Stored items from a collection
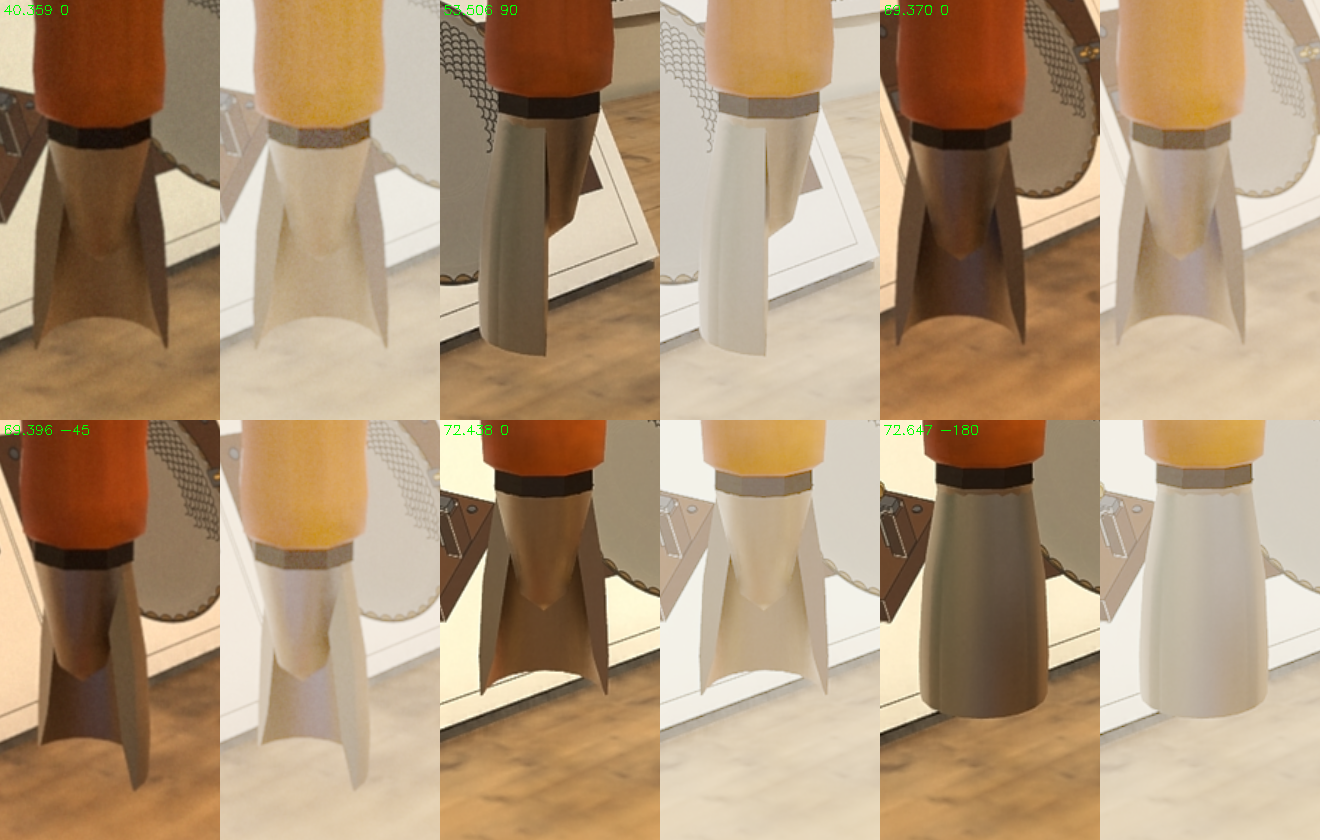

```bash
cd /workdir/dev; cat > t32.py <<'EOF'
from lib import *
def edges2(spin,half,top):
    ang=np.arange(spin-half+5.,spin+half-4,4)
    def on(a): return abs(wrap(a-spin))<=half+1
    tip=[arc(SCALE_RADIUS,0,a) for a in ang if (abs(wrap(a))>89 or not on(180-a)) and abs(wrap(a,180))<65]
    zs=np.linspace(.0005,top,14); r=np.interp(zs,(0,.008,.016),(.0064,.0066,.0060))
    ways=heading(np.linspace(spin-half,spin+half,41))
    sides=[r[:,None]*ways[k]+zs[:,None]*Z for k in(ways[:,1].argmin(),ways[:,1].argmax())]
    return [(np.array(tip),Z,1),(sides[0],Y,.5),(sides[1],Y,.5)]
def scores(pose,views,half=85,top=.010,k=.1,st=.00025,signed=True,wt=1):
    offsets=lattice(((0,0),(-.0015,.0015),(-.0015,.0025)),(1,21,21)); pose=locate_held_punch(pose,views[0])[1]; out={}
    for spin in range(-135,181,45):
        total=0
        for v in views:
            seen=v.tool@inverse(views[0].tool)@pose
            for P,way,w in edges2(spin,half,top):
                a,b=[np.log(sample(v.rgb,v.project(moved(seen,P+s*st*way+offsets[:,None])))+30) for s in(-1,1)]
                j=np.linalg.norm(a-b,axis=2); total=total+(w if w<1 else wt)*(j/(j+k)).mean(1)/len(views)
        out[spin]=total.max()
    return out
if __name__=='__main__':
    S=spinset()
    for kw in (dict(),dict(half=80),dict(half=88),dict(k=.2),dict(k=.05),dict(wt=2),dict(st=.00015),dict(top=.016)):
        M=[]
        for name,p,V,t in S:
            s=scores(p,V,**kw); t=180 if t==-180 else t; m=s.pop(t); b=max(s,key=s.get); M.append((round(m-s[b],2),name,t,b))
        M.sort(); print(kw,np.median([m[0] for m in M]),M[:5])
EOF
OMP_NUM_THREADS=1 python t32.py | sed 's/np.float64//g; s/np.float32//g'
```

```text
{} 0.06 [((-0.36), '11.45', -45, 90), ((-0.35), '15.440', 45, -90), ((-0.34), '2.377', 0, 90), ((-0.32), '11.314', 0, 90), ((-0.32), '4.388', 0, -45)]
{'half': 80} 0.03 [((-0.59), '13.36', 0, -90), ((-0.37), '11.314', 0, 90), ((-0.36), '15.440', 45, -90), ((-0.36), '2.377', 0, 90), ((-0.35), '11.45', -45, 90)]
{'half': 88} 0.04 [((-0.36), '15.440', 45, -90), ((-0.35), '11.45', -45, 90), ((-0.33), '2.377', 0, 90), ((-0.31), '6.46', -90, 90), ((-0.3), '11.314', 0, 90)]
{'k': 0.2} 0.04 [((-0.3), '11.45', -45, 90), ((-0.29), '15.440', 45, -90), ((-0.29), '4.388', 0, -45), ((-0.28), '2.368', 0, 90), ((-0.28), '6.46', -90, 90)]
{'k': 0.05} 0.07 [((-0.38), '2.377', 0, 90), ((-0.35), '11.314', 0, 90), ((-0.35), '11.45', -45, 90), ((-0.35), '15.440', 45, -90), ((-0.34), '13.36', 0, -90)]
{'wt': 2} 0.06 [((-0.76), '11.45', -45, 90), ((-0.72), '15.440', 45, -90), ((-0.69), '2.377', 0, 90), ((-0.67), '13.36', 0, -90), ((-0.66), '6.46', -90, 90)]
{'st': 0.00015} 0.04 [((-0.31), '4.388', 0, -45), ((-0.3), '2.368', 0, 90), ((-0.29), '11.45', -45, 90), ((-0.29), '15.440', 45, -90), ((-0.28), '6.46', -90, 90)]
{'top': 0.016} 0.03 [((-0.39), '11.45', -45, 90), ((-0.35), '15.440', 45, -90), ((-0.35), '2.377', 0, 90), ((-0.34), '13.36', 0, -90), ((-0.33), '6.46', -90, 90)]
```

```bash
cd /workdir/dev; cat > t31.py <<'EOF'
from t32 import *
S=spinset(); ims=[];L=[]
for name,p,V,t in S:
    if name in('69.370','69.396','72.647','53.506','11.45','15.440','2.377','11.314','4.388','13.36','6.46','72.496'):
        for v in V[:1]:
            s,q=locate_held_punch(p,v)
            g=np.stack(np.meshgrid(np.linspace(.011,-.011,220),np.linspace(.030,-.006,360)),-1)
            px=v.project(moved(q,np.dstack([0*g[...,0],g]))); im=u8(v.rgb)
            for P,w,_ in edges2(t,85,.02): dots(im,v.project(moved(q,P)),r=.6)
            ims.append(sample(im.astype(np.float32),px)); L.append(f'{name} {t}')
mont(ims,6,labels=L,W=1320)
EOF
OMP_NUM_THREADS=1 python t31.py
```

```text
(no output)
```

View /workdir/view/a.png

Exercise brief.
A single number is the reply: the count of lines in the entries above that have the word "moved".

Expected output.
3